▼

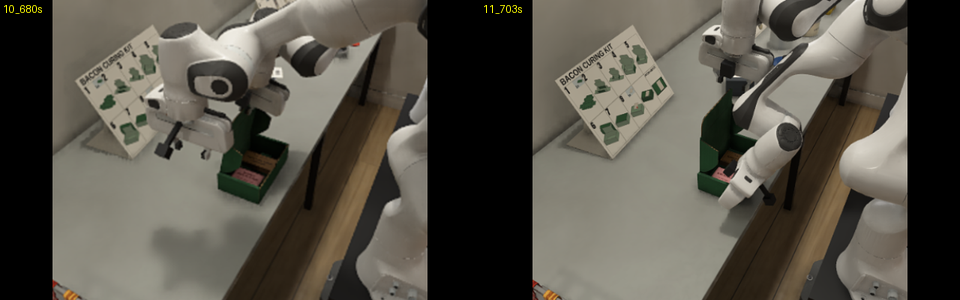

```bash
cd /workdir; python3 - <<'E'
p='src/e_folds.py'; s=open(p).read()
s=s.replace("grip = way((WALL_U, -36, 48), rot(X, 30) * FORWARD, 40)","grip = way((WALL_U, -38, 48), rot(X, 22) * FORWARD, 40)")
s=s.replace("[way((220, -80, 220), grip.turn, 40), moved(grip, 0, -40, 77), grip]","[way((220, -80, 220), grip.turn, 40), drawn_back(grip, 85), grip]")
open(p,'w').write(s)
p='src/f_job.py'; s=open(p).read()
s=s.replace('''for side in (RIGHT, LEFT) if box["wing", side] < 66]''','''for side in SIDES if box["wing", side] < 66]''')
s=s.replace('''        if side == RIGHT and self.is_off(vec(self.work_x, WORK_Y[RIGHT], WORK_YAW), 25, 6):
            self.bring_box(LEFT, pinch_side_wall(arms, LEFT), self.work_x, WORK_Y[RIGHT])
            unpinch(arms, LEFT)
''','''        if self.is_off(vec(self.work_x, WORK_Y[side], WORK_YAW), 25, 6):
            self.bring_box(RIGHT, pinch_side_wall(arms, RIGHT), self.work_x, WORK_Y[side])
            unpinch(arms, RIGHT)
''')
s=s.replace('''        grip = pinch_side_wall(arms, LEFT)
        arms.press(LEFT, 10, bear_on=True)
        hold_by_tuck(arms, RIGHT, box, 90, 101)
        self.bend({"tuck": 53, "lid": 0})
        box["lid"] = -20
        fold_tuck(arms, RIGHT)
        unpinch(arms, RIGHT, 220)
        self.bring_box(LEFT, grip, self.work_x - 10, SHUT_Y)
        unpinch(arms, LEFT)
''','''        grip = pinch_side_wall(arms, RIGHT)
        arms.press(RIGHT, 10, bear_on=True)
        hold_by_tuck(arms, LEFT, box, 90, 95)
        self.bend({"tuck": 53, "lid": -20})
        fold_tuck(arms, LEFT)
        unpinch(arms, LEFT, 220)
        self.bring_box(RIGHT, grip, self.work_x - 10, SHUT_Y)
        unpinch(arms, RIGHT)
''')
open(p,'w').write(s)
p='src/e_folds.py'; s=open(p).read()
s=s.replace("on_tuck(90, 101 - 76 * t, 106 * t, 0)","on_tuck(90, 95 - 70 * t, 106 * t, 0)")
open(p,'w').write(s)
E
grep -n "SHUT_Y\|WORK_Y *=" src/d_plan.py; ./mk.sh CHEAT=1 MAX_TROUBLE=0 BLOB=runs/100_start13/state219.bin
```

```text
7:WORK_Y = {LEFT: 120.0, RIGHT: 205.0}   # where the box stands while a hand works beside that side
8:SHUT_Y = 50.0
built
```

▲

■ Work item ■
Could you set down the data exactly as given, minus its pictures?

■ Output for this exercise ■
```bash
cd /workdir; python3 - <<'E'
p='src/e_folds.py'; s=open(p).read()
s=s.replace("grip = way((WALL_U, -36, 48), rot(X, 30) * FORWARD, 40)","grip = way((WALL_U, -38, 48), rot(X, 22) * FORWARD, 40)")
s=s.replace("[way((220, -80, 220), grip.turn, 40), moved(grip, 0, -40, 77), grip]","[way((220, -80, 220), grip.turn, 40), drawn_back(grip, 85), grip]")
open(p,'w').write(s)
p='src/f_job.py'; s=open(p).read()
s=s.replace('''for side in (RIGHT, LEFT) if box["wing", side] < 66]''','''for side in SIDES if box["wing", side] < 66]''')
s=s.replace('''        if side == RIGHT and self.is_off(vec(self.work_x, WORK_Y[RIGHT], WORK_YAW), 25, 6):
            self.bring_box(LEFT, pinch_side_wall(arms, LEFT), self.work_x, WORK_Y[RIGHT])
            unpinch(arms, LEFT)
''','''        if self.is_off(vec(self.work_x, WORK_Y[side], WORK_YAW), 25, 6):
            self.bring_box(RIGHT, pinch_side_wall(arms, RIGHT), self.work_x, WORK_Y[side])
            unpinch(arms, RIGHT)
''')
s=s.replace('''        grip = pinch_side_wall(arms, LEFT)
        arms.press(LEFT, 10, bear_on=True)
        hold_by_tuck(arms, RIGHT, box, 90, 101)
        self.bend({"tuck": 53, "lid": 0})
        box["lid"] = -20
        fold_tuck(arms, RIGHT)
        unpinch(arms, RIGHT, 220)
        self.bring_box(LEFT, grip, self.work_x - 10, SHUT_Y)
        unpinch(arms, LEFT)
''','''        grip = pinch_side_wall(arms, RIGHT)
        arms.press(RIGHT, 10, bear_on=True)
        hold_by_tuck(arms, LEFT, box, 90, 95)
        self.bend({"tuck": 53, "lid": -20})
        fold_tuck(arms, LEFT)
        unpinch(arms, LEFT, 220)
        self.bring_box(RIGHT, grip, self.work_x - 10, SHUT_Y)
        unpinch(arms, RIGHT)
''')
open(p,'w').write(s)
p='src/e_folds.py'; s=open(p).read()
s=s.replace("on_tuck(90, 101 - 76 * t, 106 * t, 0)","on_tuck(90, 95 - 70 * t, 106 * t, 0)")
open(p,'w').write(s)
E
grep -n "SHUT_Y\|WORK_Y *=" src/d_plan.py; ./mk.sh CHEAT=1 MAX_TROUBLE=0 BLOB=runs/100_start13/state219.bin
```

```text
7:WORK_Y = {LEFT: 120.0, RIGHT: 205.0}   # where the box stands while a hand works beside that side
8:SHUT_Y = 50.0
built
```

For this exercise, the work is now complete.